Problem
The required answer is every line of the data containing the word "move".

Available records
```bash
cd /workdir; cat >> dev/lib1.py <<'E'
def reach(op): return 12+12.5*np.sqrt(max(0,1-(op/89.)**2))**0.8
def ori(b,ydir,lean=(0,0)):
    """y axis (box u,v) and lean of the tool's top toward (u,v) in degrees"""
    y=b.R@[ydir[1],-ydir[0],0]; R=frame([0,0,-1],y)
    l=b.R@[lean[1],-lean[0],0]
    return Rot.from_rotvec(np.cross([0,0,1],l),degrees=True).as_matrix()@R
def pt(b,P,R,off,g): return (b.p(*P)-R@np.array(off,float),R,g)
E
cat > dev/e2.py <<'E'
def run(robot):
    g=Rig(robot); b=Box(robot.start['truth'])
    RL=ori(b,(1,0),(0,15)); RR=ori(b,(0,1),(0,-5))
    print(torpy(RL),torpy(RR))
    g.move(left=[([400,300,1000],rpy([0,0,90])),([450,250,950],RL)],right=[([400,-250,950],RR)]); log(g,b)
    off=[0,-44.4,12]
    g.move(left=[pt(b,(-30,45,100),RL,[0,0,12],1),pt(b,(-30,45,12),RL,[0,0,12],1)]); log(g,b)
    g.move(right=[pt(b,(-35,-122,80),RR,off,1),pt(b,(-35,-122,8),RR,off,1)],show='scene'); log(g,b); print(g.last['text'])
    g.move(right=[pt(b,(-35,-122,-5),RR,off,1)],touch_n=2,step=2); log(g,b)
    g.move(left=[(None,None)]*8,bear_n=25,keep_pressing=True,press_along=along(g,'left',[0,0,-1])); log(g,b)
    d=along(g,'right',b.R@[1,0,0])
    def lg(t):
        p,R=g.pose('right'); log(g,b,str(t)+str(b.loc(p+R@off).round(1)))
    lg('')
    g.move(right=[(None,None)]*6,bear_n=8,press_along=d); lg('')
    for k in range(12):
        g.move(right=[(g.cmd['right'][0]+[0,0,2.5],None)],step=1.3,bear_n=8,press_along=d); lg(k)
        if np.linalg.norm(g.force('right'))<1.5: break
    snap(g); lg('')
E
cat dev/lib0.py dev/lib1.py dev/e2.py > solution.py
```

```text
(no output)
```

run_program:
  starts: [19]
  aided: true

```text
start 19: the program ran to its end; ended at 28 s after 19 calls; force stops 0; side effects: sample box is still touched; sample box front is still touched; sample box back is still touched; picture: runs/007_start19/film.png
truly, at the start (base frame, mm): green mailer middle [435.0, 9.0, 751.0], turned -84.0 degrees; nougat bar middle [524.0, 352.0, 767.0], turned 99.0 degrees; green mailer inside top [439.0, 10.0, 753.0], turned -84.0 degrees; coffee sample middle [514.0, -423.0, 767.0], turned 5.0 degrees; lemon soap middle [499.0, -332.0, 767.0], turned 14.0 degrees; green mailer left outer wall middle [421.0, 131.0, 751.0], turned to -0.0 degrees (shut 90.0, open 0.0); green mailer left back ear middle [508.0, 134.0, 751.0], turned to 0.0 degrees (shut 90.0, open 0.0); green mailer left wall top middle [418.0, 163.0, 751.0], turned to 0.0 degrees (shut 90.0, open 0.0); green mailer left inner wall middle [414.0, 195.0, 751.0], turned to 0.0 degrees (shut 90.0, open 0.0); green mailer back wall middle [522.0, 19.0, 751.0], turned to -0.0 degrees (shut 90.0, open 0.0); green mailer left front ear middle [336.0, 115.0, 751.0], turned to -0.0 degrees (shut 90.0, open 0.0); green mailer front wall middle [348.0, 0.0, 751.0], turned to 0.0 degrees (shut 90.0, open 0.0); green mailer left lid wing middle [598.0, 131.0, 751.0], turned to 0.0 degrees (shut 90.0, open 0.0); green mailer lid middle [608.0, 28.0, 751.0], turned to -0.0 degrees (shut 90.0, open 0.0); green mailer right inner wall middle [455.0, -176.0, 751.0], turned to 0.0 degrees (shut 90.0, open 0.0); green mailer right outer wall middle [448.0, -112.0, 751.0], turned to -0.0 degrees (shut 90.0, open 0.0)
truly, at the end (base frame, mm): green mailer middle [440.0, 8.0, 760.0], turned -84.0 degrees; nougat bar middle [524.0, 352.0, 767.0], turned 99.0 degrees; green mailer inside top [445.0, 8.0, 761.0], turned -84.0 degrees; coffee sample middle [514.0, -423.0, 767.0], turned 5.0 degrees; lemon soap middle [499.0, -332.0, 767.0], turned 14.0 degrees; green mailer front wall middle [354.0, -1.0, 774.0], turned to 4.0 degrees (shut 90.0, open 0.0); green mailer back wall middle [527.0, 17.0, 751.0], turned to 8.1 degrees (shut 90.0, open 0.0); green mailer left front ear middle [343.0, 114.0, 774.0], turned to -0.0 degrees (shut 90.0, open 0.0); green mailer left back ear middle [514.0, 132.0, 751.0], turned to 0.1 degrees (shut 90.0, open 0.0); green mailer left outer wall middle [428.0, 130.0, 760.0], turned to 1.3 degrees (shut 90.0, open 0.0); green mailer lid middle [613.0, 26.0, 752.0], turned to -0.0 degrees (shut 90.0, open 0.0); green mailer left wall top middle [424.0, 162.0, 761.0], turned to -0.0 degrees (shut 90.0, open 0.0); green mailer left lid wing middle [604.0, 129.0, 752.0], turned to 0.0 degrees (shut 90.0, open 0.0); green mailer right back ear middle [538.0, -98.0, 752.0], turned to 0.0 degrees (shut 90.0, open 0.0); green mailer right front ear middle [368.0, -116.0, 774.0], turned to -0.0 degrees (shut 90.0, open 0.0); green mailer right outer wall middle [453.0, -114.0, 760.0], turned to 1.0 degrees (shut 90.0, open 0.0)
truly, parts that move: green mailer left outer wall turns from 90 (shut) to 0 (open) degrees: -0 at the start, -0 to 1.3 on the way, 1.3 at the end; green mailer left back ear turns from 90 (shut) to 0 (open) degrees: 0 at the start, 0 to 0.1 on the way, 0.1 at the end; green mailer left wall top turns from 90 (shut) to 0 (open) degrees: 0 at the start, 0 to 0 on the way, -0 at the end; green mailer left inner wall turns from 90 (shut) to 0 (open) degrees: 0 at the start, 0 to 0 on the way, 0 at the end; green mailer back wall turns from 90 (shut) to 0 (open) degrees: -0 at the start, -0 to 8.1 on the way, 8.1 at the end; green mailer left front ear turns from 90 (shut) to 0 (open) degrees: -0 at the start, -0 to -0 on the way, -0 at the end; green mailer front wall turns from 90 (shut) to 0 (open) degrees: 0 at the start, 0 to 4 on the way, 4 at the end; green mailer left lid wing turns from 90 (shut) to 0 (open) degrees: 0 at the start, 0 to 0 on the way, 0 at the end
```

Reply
    g.move(left=[([400,300,1000],rpy([0,0,90])),([450,250,950],RL)],right=[([400,-250,950],RR)]); log(g,b)
    g.move(left=[pt(b,(-30,45,100),RL,[0,0,12],1),pt(b,(-30,45,12),RL,[0,0,12],1)]); log(g,b)
    g.move(right=[pt(b,(-35,-122,80),RR,off,1),pt(b,(-35,-122,8),RR,off,1)],show='scene'); log(g,b); print(g.last['text'])
    g.move(right=[pt(b,(-35,-122,-5),RR,off,1)],touch_n=2,step=2); log(g,b)
    g.move(left=[(None,None)]*8,bear_n=25,keep_pressing=True,press_along=along(g,'left',[0,0,-1])); log(g,b)
    g.move(right=[(None,None)]*6,bear_n=8,press_along=d); lg('')
        g.move(right=[(g.cmd['right'][0]+[0,0,2.5],None)],step=1.3,bear_n=8,press_along=d); lg(k)
truly, parts that move: green mailer left outer wall turns from 90 (shut) to 0 (open) degrees: -0 at the start, -0 to 1.3 on the way, 1.3 at the end; green mailer left back ear turns from 90 (shut) to 0 (open) degrees: 0 at the start, 0 to 0.1 on the way, 0.1 at the end; green mailer left wall top turns from 90 (shut) to 0 (open) degrees: 0 at the start, 0 to 0 on the way, -0 at the end; green mailer left inner wall turns from 90 (shut) to 0 (open) degrees: 0 at the start, 0 to 0 on the way, 0 at the end; green mailer back wall turns from 90 (shut) to 0 (open) degrees: -0 at the start, -0 to 8.1 on the way, 8.1 at the end; green mailer left front ear turns from 90 (shut) to 0 (open) degrees: -0 at the start, -0 to -0 on the way, -0 at the end; green mailer front wall turns from 90 (shut) to 0 (open) degrees: 0 at the start, 0 to 4 on the way, 4 at the end; green mailer left lid wing turns from 90 (shut) to 0 (open) degrees: 0 at the start, 0 to 0 on the way, 0 at the end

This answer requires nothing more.